This project is dealing with how buildings can be a host for the nature by using seagrass as roof material. The goal is global usage, helping to decrease the emissions of greenhouse gasses worldwide by hosting a productive vegetation. The goal is reached by combining ancient thatching technique learned from Læsø (Denmark) with modern digital fabrication.
By studying the properties of the material, its process and aging process, it shows that seagrass possesses the special characteristic that it hardens over time – and that it is this hardening process which, in particular, creates the seagrass roof shapeless surface character. This kind of process is known, in the science of geology, as the process of concretion formed from mineral precipitations found in sedimentary rocks and soil. This mechanism gives the material of seagrass another very specific and rare dimension than other standard building materials: Time.
Seagrass has been used as thatching material at the small island of Læsø in Denmark for 300 years. However, the tradition has not yet been integrated in a contemporary context., By adapting morphogenesis from the nature, seagrass holds a new identity and design language The complexity from the Voronoi and phyllotaxis pattern helps to give the new language a geometrical logic. Through computational design, the thesis shows how the geometries can be composed to environment depending shapes and systems. The solar radiation on the surfaces is the main input for the final outcome of the independent design of a cell system over a surface.
The existing roofs made by seagrass have a kind of “bad taste” and lack of sophistication as well which means that many will not describe them as beautiful in a traditional sense. However, I think they have great and interesting potential. Seagrass roof can titillate us and tempt us to use terms like organism, and I think it calls on a discussion of the importance of beauty in architecture and the origin of natural forms and shapes in nature, which I am tempted to call the origin of beauty or grace. To ground the argument, a comparison has been made with different hairstyles. The new design language for the material is proposed to follow the experimentation of hairstyles with fx. the singer Bjôrk.
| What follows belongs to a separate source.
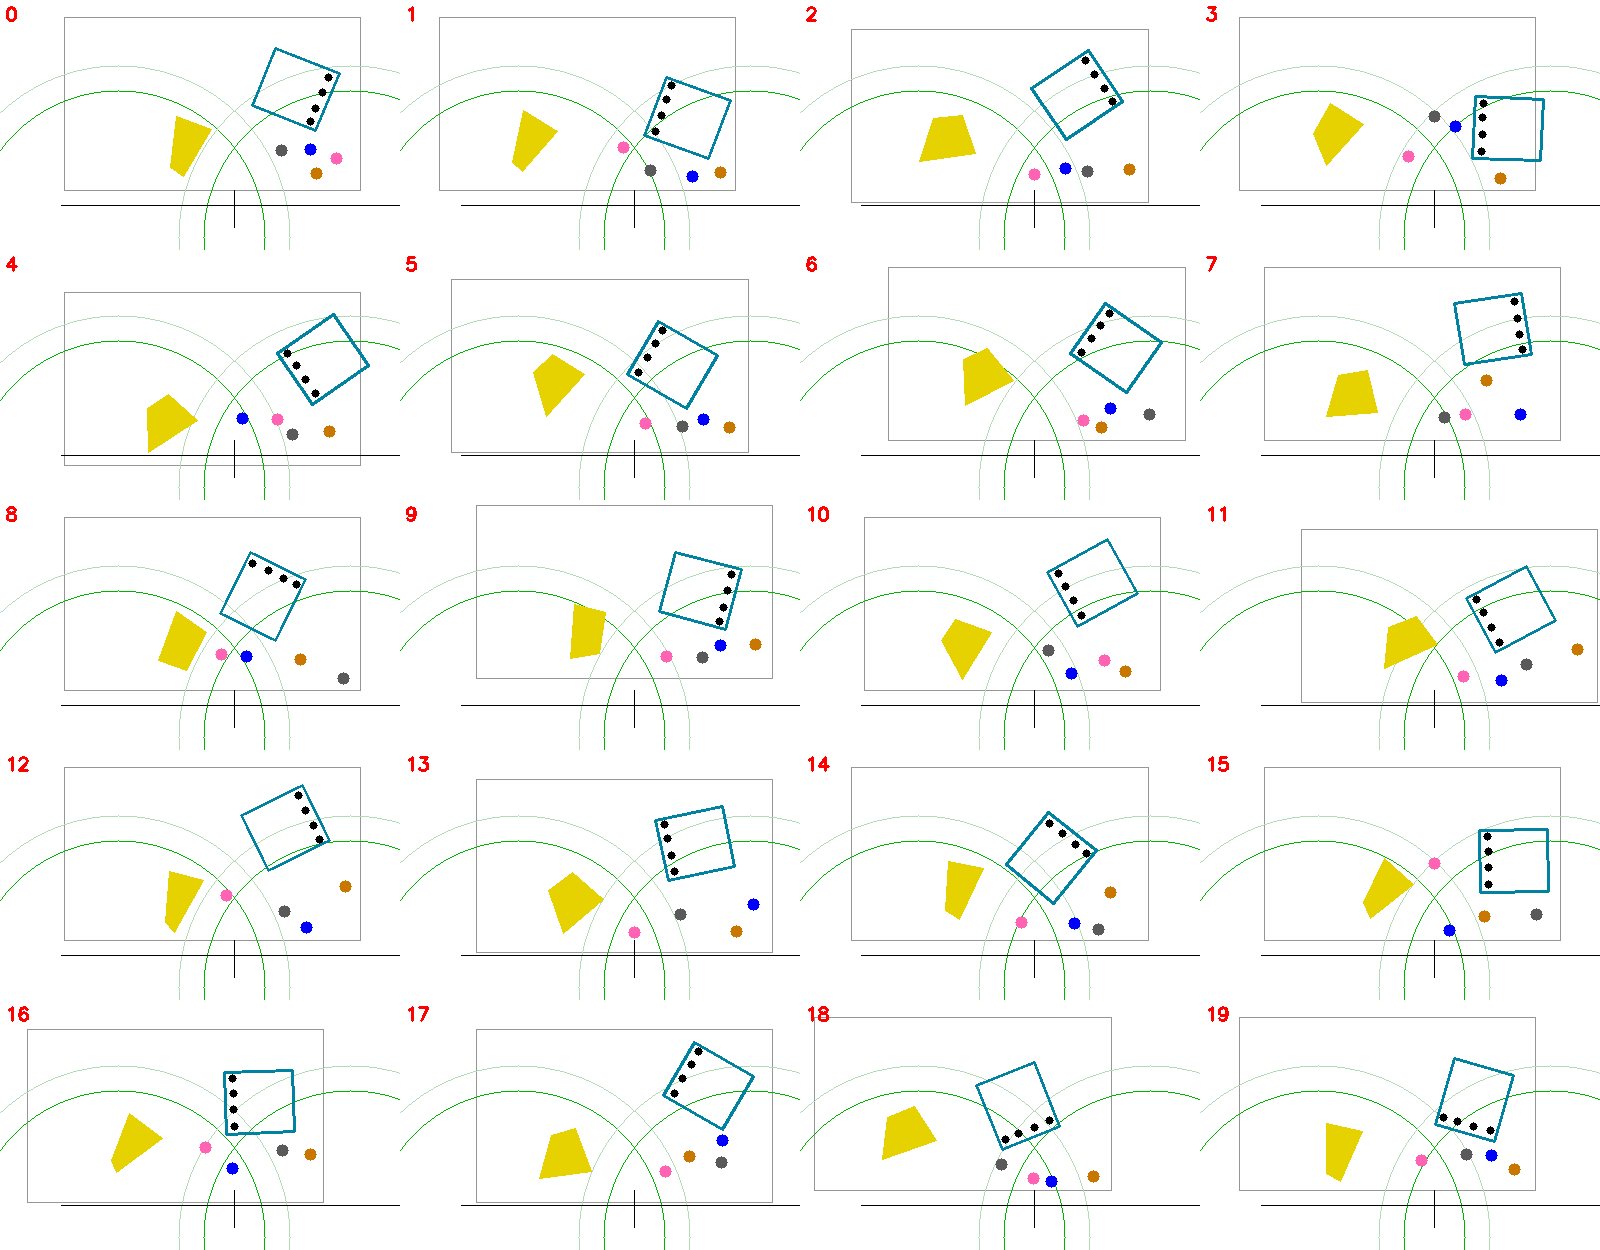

Investigating how to construct and use seagrass in an architectural context, the thesis describes how tests were made in material and through computational models, helping to reach a new design language. The material testing was based on five methods of dealing with the fiber: Compressing, Weaving, Interlocking, Binding and Gluing.
A catalogue of the material test has been conducted and sorted in different behaviors that would be present in the design of a new roof system.
The catalogue was made in order to design a new roof system by using:
- The different densities learned from the bark
- The distribution of hair in the fur of the Sea Otter.
- The structural composition from the Star Coral.
- Optimized fiber directions in each cell of the roof by the local solar radiation and slope angle.
- Optimized drain path by using Grasshopper to simulate the fastest path for drain
Specially the sea otters fur has been a key to the design. A new fur is made by the concept of having guard hairs and an underfur. The guard hairs are cells of a local distribution of water drainage according to the location on the surface (solar radiation analysis). The underfur uses the concretion of the seagrass and creates a much denser “fur”, to drain the water away. The geometry of the undefur is determined by simulations of the water flows on the specific surface learned from the corals. Under the underfur a ventilation layer is added to keep the underside of the layer healthy and dry.
Although the sea otter is not using blubbers for insulation, the new proposed section has blubbers as the insulation layer. The blubbers are 100% dry and are the visible layer in the ceiling. The blubbers are following the shape of the cells ,creating “pillows” hanging from the ceiling.
The system was concluded in an exhibition at IAAC where 3 prototypes were made. As an application for the system, a new terminal for the small harbour of Bogø (Denmark) was designed. The proposal was a mix between the traditional Danish pitched roof and a new landscape more linked to the nature and the new language of seagrass. A new logic for perforating the roof and generating daylight for the building was designed.